Evidence that Warren had a particular reason for charging that another had com*291mitted the offense tended to affect Warren’s credibility and should have been admitted. See State v. Smith, supra, 377 S.W.2d 245, a case where evidence was admitted showing the prosecuting witness’ motive for falsely accusing the defendant; also the discussion by Judge Medina in United States v. Lester (C.C.A. 2) 248 F.2d 329, 334, on the admissibility of evidence showing a witness has a motive to falsify the testimony he has given. See,. also, Wimberly v. State, 94 Tex.Cr.R. 252, 250 S.W. 691, 693, for the proposition that the motives of a witness in testifying are never to be regarded as merely collateral and that any testimony which sheds light on the animus, prejudice, or self-interest of a state witness toward the accused is admissible also 98 C.J.S. Witnesses § 545, p. 486, stating as follows:
“The interest or bias which a witness who is not a party has in the result of * * * criminal prosecution has a bearing on his credibility; hence it may be exposed by the opposite party.”
It makes no difference that defendants did get in the testimony of Tull that Warren told him he took care of Hawkes. They were also entitled to have Warriner’s testimony before the jury. Tull was shown to have convictions for armed robbery, offering violence to a guard, burglary and larceny, kidnapping, car theft, and carrying concealed weapons. His prison report, used by the state in cross-examination, also showed an offense of “lying to the warden”, for which he was disciplined. By contrast, Warriner had only one felony mark against him, a conviction for robbery. The jury may well have chosen to disbelieve Warren had they also known of his statement to Warriner.
Motive and interest of a witness are never immaterial. Here material, relevant and competent evidence bearing on the motive of a key witness for testifying as he did was improperly excluded, and for that reason I would reverse the judgment and remand for a new trial.

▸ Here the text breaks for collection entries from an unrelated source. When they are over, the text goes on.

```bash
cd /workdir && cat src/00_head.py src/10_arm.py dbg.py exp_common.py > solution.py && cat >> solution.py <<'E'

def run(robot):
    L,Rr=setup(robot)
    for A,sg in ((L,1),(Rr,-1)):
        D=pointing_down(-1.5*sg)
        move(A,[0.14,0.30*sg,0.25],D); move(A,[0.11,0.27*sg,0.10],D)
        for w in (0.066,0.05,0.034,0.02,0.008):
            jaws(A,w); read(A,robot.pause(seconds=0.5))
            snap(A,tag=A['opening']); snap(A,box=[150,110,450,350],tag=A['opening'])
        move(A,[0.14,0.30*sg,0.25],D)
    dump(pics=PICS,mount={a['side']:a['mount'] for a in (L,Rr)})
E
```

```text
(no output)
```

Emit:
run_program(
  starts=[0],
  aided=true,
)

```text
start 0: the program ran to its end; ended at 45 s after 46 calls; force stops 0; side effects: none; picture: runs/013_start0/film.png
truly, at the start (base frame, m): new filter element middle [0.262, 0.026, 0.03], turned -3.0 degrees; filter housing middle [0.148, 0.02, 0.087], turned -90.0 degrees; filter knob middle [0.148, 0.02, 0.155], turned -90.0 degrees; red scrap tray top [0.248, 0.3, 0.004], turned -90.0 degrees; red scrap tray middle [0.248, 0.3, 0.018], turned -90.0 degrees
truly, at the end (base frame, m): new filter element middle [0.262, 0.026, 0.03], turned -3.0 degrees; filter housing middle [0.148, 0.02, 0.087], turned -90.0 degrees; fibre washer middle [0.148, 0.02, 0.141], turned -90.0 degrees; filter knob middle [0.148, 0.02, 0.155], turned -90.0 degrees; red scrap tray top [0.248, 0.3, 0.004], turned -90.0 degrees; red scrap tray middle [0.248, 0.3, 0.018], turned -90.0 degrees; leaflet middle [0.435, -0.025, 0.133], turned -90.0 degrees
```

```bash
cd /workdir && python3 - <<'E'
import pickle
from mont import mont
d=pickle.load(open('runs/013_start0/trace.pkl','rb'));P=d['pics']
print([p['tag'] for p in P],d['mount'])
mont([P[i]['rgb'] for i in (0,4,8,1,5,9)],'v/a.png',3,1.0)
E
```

. “Deal” as here used, by one convict to another, was obviously a slang expression and meant a successful crime. As a noun, used as slang, it means, according to the Dictionary of American Slang, by Wentworth and Mexner, published in 1960, T. Y. Crowell Company, “An unethical transaction or agreement from which both parties benefit; an unethical agreement, the trading of favors”. A Dictionary of Americanisms, University of Chicago Press, 1951, p. 469, defines the slang meaning of “deal” as “A transaction or arrangement, expecially one involving secret, conniving or disreputable machinations.” The jury could reasonably infer, in the context of the circumstances under which the remark was made, and without direct'*testimony as to what the word “deal” meant, that Warren was reporting to Hanks he had taken care of a situation which was otherwise a threat to both of them. However, if an explanation were required, we point out that the offer of proof was made as to what the witness’ answer would be to the question as to whether he had a conversation with Warren “in reference to the death of Hawkes”.